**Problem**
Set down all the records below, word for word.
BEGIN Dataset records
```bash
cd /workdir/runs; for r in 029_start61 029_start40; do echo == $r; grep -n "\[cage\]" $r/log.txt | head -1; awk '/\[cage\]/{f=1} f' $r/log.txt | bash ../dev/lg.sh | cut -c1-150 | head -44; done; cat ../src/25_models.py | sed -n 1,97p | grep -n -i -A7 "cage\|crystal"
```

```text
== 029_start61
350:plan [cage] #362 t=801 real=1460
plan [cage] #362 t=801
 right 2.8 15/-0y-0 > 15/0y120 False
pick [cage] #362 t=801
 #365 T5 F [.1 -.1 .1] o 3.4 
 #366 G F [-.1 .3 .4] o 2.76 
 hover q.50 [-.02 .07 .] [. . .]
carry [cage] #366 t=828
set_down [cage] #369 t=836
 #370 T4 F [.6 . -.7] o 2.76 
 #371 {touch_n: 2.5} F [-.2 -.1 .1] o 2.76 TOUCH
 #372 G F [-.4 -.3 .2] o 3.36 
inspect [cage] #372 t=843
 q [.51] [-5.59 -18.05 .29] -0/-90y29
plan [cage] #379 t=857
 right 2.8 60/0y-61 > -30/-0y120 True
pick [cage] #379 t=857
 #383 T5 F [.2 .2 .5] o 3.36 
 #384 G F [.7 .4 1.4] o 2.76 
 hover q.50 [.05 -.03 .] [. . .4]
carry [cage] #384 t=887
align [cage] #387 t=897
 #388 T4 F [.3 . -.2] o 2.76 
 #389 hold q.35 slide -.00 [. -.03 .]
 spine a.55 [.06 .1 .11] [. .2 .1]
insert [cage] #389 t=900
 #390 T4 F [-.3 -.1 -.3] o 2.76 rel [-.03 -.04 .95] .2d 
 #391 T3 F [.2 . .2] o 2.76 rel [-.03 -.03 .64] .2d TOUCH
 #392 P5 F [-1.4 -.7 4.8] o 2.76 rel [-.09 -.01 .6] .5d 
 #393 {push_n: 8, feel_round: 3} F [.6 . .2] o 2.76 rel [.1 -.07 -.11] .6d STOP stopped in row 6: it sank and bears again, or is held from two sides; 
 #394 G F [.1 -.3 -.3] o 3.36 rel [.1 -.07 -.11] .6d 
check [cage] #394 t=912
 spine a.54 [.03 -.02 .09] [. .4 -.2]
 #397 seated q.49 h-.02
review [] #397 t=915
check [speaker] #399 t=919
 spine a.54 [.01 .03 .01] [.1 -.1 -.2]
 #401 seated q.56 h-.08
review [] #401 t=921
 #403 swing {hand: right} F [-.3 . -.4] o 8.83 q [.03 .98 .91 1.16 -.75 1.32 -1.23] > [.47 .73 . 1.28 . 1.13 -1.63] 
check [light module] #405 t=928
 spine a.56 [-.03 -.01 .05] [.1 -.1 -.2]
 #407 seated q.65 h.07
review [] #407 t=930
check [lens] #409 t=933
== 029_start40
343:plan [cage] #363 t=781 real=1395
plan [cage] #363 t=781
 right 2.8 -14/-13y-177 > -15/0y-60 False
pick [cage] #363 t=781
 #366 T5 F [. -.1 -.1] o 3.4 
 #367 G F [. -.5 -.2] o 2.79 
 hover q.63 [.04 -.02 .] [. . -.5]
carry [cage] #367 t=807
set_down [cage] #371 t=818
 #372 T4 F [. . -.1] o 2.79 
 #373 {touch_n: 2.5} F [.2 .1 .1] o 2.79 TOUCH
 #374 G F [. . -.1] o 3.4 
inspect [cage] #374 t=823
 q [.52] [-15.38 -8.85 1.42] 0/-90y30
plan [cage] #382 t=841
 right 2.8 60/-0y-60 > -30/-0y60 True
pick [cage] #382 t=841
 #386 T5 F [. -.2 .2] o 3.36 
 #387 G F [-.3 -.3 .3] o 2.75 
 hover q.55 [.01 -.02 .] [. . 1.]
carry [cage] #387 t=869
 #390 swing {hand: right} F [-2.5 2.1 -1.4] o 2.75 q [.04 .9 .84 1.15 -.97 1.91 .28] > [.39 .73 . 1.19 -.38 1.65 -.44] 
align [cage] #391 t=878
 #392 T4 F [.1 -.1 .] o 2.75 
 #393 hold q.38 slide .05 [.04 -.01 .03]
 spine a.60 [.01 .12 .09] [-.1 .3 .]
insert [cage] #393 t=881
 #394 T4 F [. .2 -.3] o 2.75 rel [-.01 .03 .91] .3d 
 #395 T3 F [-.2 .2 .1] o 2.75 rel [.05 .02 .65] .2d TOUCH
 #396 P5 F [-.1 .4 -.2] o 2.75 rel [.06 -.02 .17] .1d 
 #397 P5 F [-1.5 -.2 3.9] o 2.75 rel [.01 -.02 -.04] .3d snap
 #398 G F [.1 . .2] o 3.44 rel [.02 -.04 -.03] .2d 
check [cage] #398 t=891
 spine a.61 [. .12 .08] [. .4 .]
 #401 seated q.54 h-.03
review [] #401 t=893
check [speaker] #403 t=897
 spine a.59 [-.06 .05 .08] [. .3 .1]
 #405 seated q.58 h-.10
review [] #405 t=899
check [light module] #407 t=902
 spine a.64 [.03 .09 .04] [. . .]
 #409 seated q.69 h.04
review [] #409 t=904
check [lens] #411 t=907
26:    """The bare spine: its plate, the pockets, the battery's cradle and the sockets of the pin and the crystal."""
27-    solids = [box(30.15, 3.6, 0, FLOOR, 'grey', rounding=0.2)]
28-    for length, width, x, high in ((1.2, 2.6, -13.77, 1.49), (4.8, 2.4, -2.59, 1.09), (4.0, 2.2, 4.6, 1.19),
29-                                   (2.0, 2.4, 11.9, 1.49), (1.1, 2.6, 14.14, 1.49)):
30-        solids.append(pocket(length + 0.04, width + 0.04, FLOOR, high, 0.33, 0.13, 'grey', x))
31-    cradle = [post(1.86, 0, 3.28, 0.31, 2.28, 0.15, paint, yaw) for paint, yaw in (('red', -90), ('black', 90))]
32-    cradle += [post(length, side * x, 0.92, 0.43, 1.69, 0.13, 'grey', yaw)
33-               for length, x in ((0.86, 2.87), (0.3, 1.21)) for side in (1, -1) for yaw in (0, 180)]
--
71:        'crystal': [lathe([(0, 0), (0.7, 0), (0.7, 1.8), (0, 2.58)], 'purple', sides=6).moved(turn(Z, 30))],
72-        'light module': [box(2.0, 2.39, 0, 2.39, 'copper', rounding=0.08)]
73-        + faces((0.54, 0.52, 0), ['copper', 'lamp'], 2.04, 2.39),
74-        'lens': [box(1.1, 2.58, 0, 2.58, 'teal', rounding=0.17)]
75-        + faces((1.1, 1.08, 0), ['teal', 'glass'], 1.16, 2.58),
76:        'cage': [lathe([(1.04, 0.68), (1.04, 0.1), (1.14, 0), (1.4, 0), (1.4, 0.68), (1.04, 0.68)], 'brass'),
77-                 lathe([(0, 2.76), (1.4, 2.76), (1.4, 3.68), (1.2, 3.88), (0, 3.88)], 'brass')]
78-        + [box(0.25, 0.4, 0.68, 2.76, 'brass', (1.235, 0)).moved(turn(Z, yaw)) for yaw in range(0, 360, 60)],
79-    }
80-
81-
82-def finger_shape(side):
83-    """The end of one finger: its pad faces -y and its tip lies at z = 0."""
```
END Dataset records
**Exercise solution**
```bash
cd /workdir/runs; for r in 029_start61 029_start40; do echo == $r; grep -n "\[cage\]" $r/log.txt | head -1; awk '/\[cage\]/{f=1} f' $r/log.txt | bash ../dev/lg.sh | cut -c1-150 | head -44; done; cat ../src/25_models.py | sed -n 1,97p | grep -n -i -A7 "cage\|crystal"
```

```text
== 029_start61
350:plan [cage] #362 t=801 real=1460
plan [cage] #362 t=801
 right 2.8 15/-0y-0 > 15/0y120 False
pick [cage] #362 t=801
 #365 T5 F [.1 -.1 .1] o 3.4 
 #366 G F [-.1 .3 .4] o 2.76 
 hover q.50 [-.02 .07 .] [. . .]
carry [cage] #366 t=828
set_down [cage] #369 t=836
 #370 T4 F [.6 . -.7] o 2.76 
 #371 {touch_n: 2.5} F [-.2 -.1 .1] o 2.76 TOUCH
 #372 G F [-.4 -.3 .2] o 3.36 
inspect [cage] #372 t=843
 q [.51] [-5.59 -18.05 .29] -0/-90y29
plan [cage] #379 t=857
 right 2.8 60/0y-61 > -30/-0y120 True
pick [cage] #379 t=857
 #383 T5 F [.2 .2 .5] o 3.36 
 #384 G F [.7 .4 1.4] o 2.76 
 hover q.50 [.05 -.03 .] [. . .4]
carry [cage] #384 t=887
align [cage] #387 t=897
 #388 T4 F [.3 . -.2] o 2.76 
 #389 hold q.35 slide -.00 [. -.03 .]
 spine a.55 [.06 .1 .11] [. .2 .1]
insert [cage] #389 t=900
 #390 T4 F [-.3 -.1 -.3] o 2.76 rel [-.03 -.04 .95] .2d 
 #391 T3 F [.2 . .2] o 2.76 rel [-.03 -.03 .64] .2d TOUCH
 #392 P5 F [-1.4 -.7 4.8] o 2.76 rel [-.09 -.01 .6] .5d 
 #393 {push_n: 8, feel_round: 3} F [.6 . .2] o 2.76 rel [.1 -.07 -.11] .6d STOP stopped in row 6: it sank and bears again, or is held from two sides; 
 #394 G F [.1 -.3 -.3] o 3.36 rel [.1 -.07 -.11] .6d 
check [cage] #394 t=912
 spine a.54 [.03 -.02 .09] [. .4 -.2]
 #397 seated q.49 h-.02
review [] #397 t=915
check [speaker] #399 t=919
 spine a.54 [.01 .03 .01] [.1 -.1 -.2]
 #401 seated q.56 h-.08
review [] #401 t=921
 #403 swing {hand: right} F [-.3 . -.4] o 8.83 q [.03 .98 .91 1.16 -.75 1.32 -1.23] > [.47 .73 . 1.28 . 1.13 -1.63] 
check [light module] #405 t=928
 spine a.56 [-.03 -.01 .05] [.1 -.1 -.2]
 #407 seated q.65 h.07
review [] #407 t=930
check [lens] #409 t=933
== 029_start40
343:plan [cage] #363 t=781 real=1395
plan [cage] #363 t=781
 right 2.8 -14/-13y-177 > -15/0y-60 False
pick [cage] #363 t=781
 #366 T5 F [. -.1 -.1] o 3.4 
 #367 G F [. -.5 -.2] o 2.79 
 hover q.63 [.04 -.02 .] [. . -.5]
carry [cage] #367 t=807
set_down [cage] #371 t=818
 #372 T4 F [. . -.1] o 2.79 
 #373 {touch_n: 2.5} F [.2 .1 .1] o 2.79 TOUCH
 #374 G F [. . -.1] o 3.4 
inspect [cage] #374 t=823
 q [.52] [-15.38 -8.85 1.42] 0/-90y30
plan [cage] #382 t=841
 right 2.8 60/-0y-60 > -30/-0y60 True
pick [cage] #382 t=841
 #386 T5 F [. -.2 .2] o 3.36 
 #387 G F [-.3 -.3 .3] o 2.75 
 hover q.55 [.01 -.02 .] [. . 1.]
carry [cage] #387 t=869
 #390 swing {hand: right} F [-2.5 2.1 -1.4] o 2.75 q [.04 .9 .84 1.15 -.97 1.91 .28] > [.39 .73 . 1.19 -.38 1.65 -.44] 
align [cage] #391 t=878
 #392 T4 F [.1 -.1 .] o 2.75 
 #393 hold q.38 slide .05 [.04 -.01 .03]
 spine a.60 [.01 .12 .09] [-.1 .3 .]
insert [cage] #393 t=881
 #394 T4 F [. .2 -.3] o 2.75 rel [-.01 .03 .91] .3d 
 #395 T3 F [-.2 .2 .1] o 2.75 rel [.05 .02 .65] .2d TOUCH
 #396 P5 F [-.1 .4 -.2] o 2.75 rel [.06 -.02 .17] .1d 
 #397 P5 F [-1.5 -.2 3.9] o 2.75 rel [.01 -.02 -.04] .3d snap
 #398 G F [.1 . .2] o 3.44 rel [.02 -.04 -.03] .2d 
check [cage] #398 t=891
 spine a.61 [. .12 .08] [. .4 .]
 #401 seated q.54 h-.03
review [] #401 t=893
check [speaker] #403 t=897
 spine a.59 [-.06 .05 .08] [. .3 .1]
 #405 seated q.58 h-.10
review [] #405 t=899
check [light module] #407 t=902
 spine a.64 [.03 .09 .04] [. . .]
 #409 seated q.69 h.04
review [] #409 t=904
check [lens] #411 t=907
26:    """The bare spine: its plate, the pockets, the battery's cradle and the sockets of the pin and the crystal."""
27-    solids = [box(30.15, 3.6, 0, FLOOR, 'grey', rounding=0.2)]
28-    for length, width, x, high in ((1.2, 2.6, -13.77, 1.49), (4.8, 2.4, -2.59, 1.09), (4.0, 2.2, 4.6, 1.19),
29-                                   (2.0, 2.4, 11.9, 1.49), (1.1, 2.6, 14.14, 1.49)):
30-        solids.append(pocket(length + 0.04, width + 0.04, FLOOR, high, 0.33, 0.13, 'grey', x))
31-    cradle = [post(1.86, 0, 3.28, 0.31, 2.28, 0.15, paint, yaw) for paint, yaw in (('red', -90), ('black', 90))]
32-    cradle += [post(length, side * x, 0.92, 0.43, 1.69, 0.13, 'grey', yaw)
33-               for length, x in ((0.86, 2.87), (0.3, 1.21)) for side in (1, -1) for yaw in (0, 180)]
--
71:        'crystal': [lathe([(0, 0), (0.7, 0), (0.7, 1.8), (0, 2.58)], 'purple', sides=6).moved(turn(Z, 30))],
72-        'light module': [box(2.0, 2.39, 0, 2.39, 'copper', rounding=0.08)]
73-        + faces((0.54, 0.52, 0), ['copper', 'lamp'], 2.04, 2.39),
74-        'lens': [box(1.1, 2.58, 0, 2.58, 'teal', rounding=0.17)]
75-        + faces((1.1, 1.08, 0), ['teal', 'glass'], 1.16, 2.58),
76:        'cage': [lathe([(1.04, 0.68), (1.04, 0.1), (1.14, 0), (1.4, 0), (1.4, 0.68), (1.04, 0.68)], 'brass'),
77-                 lathe([(0, 2.76), (1.4, 2.76), (1.4, 3.68), (1.2, 3.88), (0, 3.88)], 'brass')]
78-        + [box(0.25, 0.4, 0.68, 2.76, 'brass', (1.235, 0)).moved(turn(Z, yaw)) for yaw in range(0, 360, 60)],
79-    }
80-
81-
82-def finger_shape(side):
83-    """The end of one finger: its pad faces -y and its tip lies at z = 0."""
```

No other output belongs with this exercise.